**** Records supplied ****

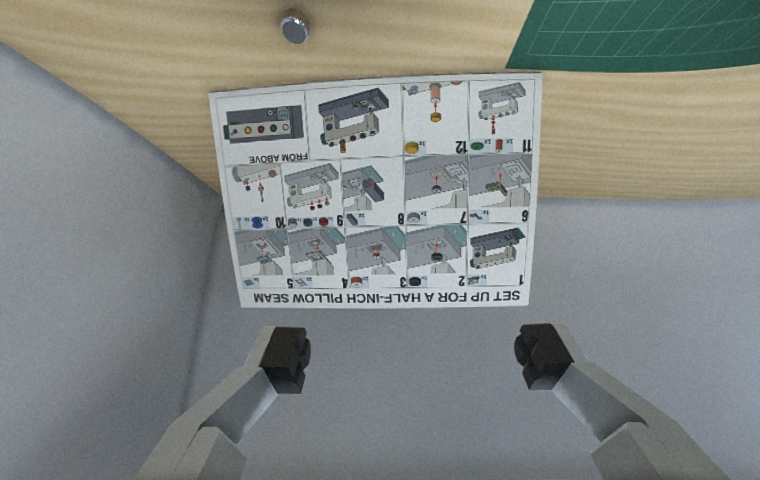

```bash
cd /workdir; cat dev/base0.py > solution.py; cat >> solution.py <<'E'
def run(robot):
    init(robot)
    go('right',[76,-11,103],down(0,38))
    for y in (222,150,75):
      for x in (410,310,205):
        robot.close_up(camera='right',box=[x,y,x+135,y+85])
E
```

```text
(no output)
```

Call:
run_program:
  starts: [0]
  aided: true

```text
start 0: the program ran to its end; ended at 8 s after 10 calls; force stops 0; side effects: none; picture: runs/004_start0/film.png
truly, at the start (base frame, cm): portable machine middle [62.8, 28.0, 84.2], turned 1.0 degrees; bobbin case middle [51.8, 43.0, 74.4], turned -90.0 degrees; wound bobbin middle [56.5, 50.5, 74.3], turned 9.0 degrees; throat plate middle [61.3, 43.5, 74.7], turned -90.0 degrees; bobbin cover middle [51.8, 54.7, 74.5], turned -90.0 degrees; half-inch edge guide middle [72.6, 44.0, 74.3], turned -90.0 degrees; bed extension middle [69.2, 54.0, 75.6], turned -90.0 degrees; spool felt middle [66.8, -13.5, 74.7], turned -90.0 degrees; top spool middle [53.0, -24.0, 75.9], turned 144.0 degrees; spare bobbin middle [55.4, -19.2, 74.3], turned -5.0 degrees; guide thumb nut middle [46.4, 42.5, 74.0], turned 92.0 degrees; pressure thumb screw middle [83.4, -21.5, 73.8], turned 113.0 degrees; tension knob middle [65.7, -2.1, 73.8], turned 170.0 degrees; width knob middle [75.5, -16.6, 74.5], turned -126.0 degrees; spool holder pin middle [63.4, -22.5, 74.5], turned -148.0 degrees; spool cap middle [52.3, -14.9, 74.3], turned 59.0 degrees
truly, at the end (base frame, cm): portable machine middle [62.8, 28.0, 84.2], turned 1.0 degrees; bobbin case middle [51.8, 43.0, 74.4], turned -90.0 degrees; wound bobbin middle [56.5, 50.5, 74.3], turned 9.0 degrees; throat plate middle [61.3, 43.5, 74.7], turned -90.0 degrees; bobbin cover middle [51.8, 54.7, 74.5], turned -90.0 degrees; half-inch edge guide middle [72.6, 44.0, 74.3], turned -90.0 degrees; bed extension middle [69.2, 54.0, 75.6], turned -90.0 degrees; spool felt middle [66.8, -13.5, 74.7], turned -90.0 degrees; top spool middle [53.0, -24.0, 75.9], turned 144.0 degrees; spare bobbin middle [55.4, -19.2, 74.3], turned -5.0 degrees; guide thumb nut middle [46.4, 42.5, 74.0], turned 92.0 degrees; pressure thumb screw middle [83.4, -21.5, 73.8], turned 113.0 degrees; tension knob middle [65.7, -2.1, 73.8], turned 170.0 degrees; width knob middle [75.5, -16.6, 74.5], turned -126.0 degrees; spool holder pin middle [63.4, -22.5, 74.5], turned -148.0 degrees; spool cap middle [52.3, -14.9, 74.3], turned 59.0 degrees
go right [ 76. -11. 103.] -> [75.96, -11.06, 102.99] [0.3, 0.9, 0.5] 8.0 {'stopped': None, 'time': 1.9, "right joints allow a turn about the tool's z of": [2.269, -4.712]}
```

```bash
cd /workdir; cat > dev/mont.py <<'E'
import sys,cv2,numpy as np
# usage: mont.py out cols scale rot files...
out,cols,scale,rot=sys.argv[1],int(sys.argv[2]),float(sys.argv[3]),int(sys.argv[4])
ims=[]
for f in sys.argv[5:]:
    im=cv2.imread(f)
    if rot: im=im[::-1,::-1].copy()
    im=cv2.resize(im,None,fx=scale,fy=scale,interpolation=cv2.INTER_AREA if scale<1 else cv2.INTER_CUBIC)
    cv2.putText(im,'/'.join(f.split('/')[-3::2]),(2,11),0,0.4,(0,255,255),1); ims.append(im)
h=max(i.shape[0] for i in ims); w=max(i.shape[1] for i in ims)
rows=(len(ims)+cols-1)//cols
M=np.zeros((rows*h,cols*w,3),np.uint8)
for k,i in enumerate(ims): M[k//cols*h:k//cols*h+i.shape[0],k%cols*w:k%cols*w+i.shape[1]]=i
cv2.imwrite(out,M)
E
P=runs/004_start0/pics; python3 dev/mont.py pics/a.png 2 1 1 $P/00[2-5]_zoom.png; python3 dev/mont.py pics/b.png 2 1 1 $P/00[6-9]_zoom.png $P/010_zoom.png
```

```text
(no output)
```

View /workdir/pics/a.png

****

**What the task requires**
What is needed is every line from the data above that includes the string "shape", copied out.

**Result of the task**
h=max(i.shape[0] for i in ims); w=max(i.shape[1] for i in ims)
for k,i in enumerate(ims): M[k//cols*h:k//cols*h+i.shape[0],k%cols*w:k%cols*w+i.shape[1]]=i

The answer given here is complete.